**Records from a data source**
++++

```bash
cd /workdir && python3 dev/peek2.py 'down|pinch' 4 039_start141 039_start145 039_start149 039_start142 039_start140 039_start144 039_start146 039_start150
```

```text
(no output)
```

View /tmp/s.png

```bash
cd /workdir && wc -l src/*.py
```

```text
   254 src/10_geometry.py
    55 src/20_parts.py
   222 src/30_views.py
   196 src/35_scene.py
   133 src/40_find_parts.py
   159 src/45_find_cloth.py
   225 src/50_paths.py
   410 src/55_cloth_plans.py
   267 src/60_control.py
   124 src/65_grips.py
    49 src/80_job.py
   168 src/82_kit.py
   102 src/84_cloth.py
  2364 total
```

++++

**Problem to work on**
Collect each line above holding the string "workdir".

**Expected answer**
cd /workdir && python3 dev/peek2.py 'down|pinch' 4 039_start141 039_start145 039_start149 039_start142 039_start140 039_start144 039_start146 039_start150
cd /workdir && wc -l src/*.py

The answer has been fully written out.